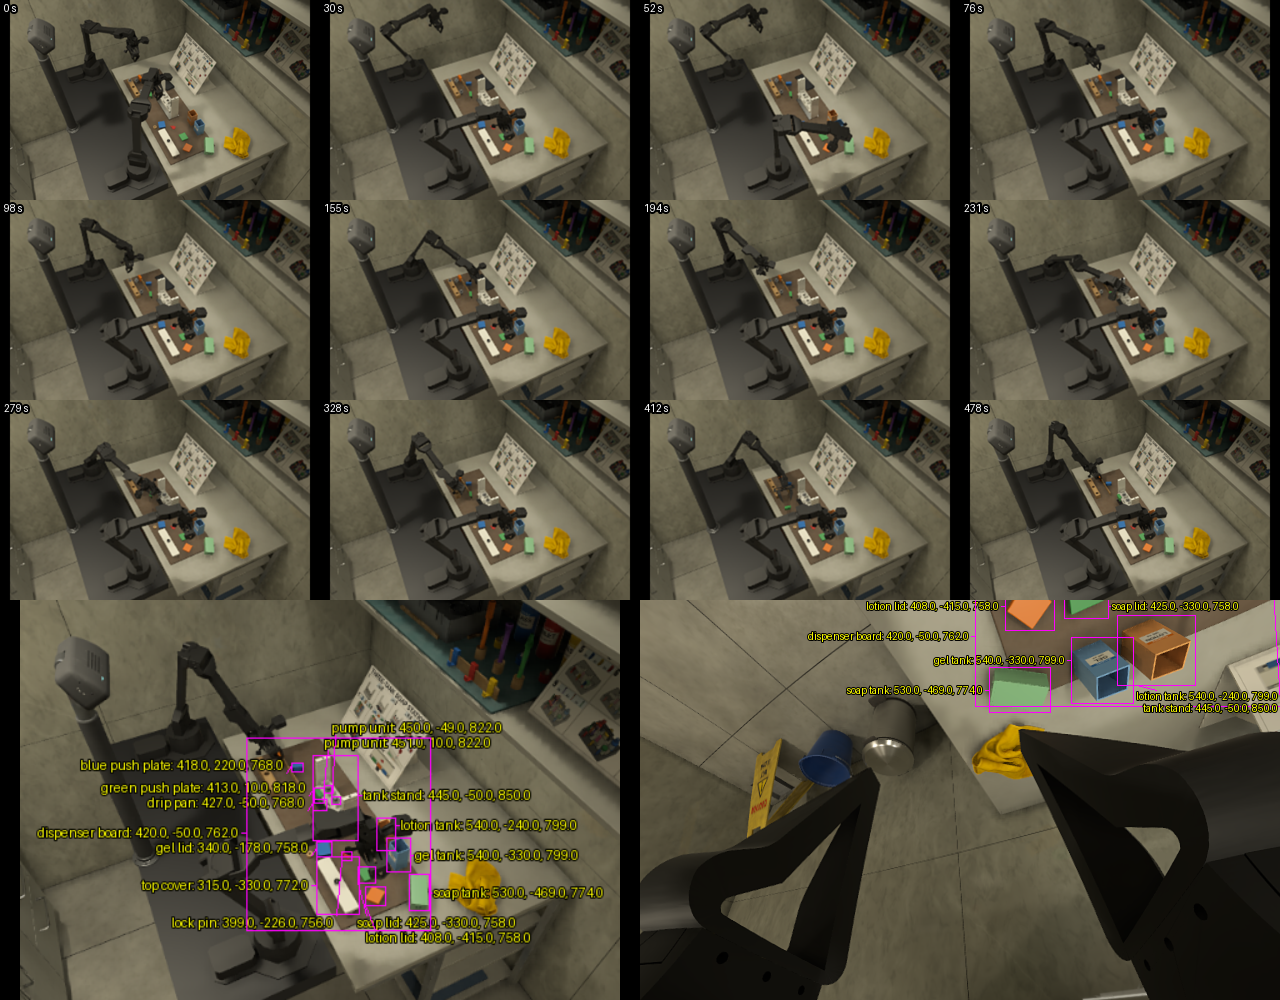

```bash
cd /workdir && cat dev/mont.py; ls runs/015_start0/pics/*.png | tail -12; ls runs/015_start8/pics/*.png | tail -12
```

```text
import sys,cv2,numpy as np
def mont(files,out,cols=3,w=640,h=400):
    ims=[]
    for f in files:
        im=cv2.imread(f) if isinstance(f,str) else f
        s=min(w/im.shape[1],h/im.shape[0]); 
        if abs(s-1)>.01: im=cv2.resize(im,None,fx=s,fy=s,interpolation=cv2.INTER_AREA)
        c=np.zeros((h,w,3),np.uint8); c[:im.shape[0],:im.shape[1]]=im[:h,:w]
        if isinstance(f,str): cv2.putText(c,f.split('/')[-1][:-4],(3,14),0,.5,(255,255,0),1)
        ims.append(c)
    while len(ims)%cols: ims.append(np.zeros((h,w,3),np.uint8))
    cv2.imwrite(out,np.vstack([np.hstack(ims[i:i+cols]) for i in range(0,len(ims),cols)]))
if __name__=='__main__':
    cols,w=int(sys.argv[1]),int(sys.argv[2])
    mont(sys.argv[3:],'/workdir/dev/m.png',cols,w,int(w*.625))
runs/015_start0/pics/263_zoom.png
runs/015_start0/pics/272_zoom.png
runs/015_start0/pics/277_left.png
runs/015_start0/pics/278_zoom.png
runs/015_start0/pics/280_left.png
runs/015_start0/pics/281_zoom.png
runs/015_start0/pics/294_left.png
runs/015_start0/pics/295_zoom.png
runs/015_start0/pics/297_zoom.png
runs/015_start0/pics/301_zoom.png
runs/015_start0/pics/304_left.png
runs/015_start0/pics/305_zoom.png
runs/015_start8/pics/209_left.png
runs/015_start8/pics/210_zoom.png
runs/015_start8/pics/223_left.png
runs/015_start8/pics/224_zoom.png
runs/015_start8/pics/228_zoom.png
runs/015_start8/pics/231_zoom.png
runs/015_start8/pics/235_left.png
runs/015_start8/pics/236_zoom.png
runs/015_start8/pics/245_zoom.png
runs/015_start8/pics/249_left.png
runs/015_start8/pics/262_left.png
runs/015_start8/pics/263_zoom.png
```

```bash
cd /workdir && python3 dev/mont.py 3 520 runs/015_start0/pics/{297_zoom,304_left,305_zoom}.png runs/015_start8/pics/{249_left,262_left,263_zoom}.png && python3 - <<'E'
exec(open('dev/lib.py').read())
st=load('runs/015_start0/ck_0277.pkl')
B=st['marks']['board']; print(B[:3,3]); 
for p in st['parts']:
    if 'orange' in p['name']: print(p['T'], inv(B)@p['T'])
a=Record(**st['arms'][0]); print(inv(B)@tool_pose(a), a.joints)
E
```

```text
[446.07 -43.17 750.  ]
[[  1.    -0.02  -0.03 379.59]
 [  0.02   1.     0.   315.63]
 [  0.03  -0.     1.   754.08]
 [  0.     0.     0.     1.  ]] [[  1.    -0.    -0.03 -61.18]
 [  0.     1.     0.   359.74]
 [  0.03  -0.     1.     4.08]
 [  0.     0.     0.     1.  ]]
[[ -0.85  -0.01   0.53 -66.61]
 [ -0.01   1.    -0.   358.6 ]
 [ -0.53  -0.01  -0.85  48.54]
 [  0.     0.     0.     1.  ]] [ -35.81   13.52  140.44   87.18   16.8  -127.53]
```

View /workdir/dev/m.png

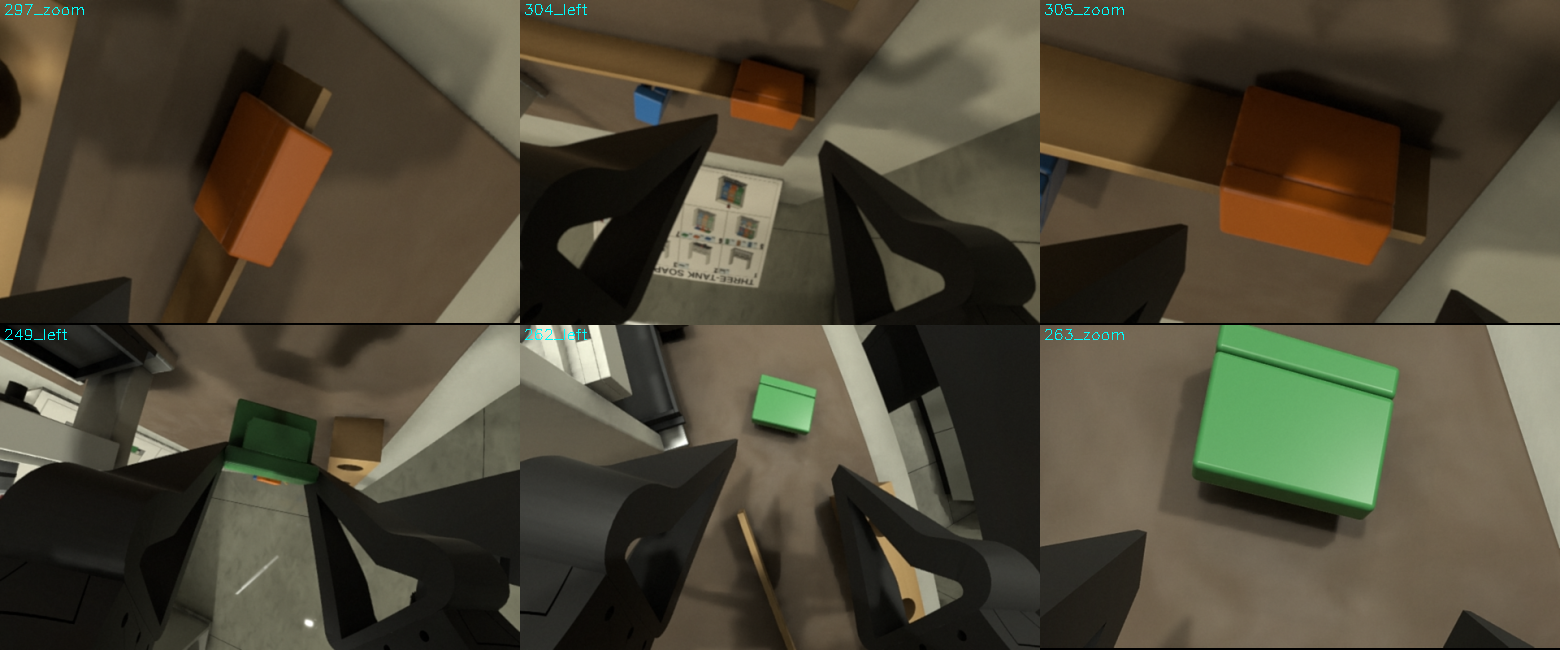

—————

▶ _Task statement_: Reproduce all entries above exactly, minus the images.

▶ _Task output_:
```bash
cd /workdir && cat dev/mont.py; ls runs/015_start0/pics/*.png | tail -12; ls runs/015_start8/pics/*.png | tail -12
```

```text
import sys,cv2,numpy as np
def mont(files,out,cols=3,w=640,h=400):
    ims=[]
    for f in files:
        im=cv2.imread(f) if isinstance(f,str) else f
        s=min(w/im.shape[1],h/im.shape[0]); 
        if abs(s-1)>.01: im=cv2.resize(im,None,fx=s,fy=s,interpolation=cv2.INTER_AREA)
        c=np.zeros((h,w,3),np.uint8); c[:im.shape[0],:im.shape[1]]=im[:h,:w]
        if isinstance(f,str): cv2.putText(c,f.split('/')[-1][:-4],(3,14),0,.5,(255,255,0),1)
        ims.append(c)
    while len(ims)%cols: ims.append(np.zeros((h,w,3),np.uint8))
    cv2.imwrite(out,np.vstack([np.hstack(ims[i:i+cols]) for i in range(0,len(ims),cols)]))
if __name__=='__main__':
    cols,w=int(sys.argv[1]),int(sys.argv[2])
    mont(sys.argv[3:],'/workdir/dev/m.png',cols,w,int(w*.625))
runs/015_start0/pics/263_zoom.png
runs/015_start0/pics/272_zoom.png
runs/015_start0/pics/277_left.png
runs/015_start0/pics/278_zoom.png
runs/015_start0/pics/280_left.png
runs/015_start0/pics/281_zoom.png
runs/015_start0/pics/294_left.png
runs/015_start0/pics/295_zoom.png
runs/015_start0/pics/297_zoom.png
runs/015_start0/pics/301_zoom.png
runs/015_start0/pics/304_left.png
runs/015_start0/pics/305_zoom.png
runs/015_start8/pics/209_left.png
runs/015_start8/pics/210_zoom.png
runs/015_start8/pics/223_left.png
runs/015_start8/pics/224_zoom.png
runs/015_start8/pics/228_zoom.png
runs/015_start8/pics/231_zoom.png
runs/015_start8/pics/235_left.png
runs/015_start8/pics/236_zoom.png
runs/015_start8/pics/245_zoom.png
runs/015_start8/pics/249_left.png
runs/015_start8/pics/262_left.png
runs/015_start8/pics/263_zoom.png
```

```bash
cd /workdir && python3 dev/mont.py 3 520 runs/015_start0/pics/{297_zoom,304_left,305_zoom}.png runs/015_start8/pics/{249_left,262_left,263_zoom}.png && python3 - <<'E'
exec(open('dev/lib.py').read())
st=load('runs/015_start0/ck_0277.pkl')
B=st['marks']['board']; print(B[:3,3]); 
for p in st['parts']:
    if 'orange' in p['name']: print(p['T'], inv(B)@p['T'])
a=Record(**st['arms'][0]); print(inv(B)@tool_pose(a), a.joints)
E
```

```text
[446.07 -43.17 750.  ]
[[  1.    -0.02  -0.03 379.59]
 [  0.02   1.     0.   315.63]
 [  0.03  -0.     1.   754.08]
 [  0.     0.     0.     1.  ]] [[  1.    -0.    -0.03 -61.18]
 [  0.     1.     0.   359.74]
 [  0.03  -0.     1.     4.08]
 [  0.     0.     0.     1.  ]]
[[ -0.85  -0.01   0.53 -66.61]
 [ -0.01   1.    -0.   358.6 ]
 [ -0.53  -0.01  -0.85  48.54]
 [  0.     0.     0.     1.  ]] [ -35.81   13.52  140.44   87.18   16.8  -127.53]
```

View /workdir/dev/m.png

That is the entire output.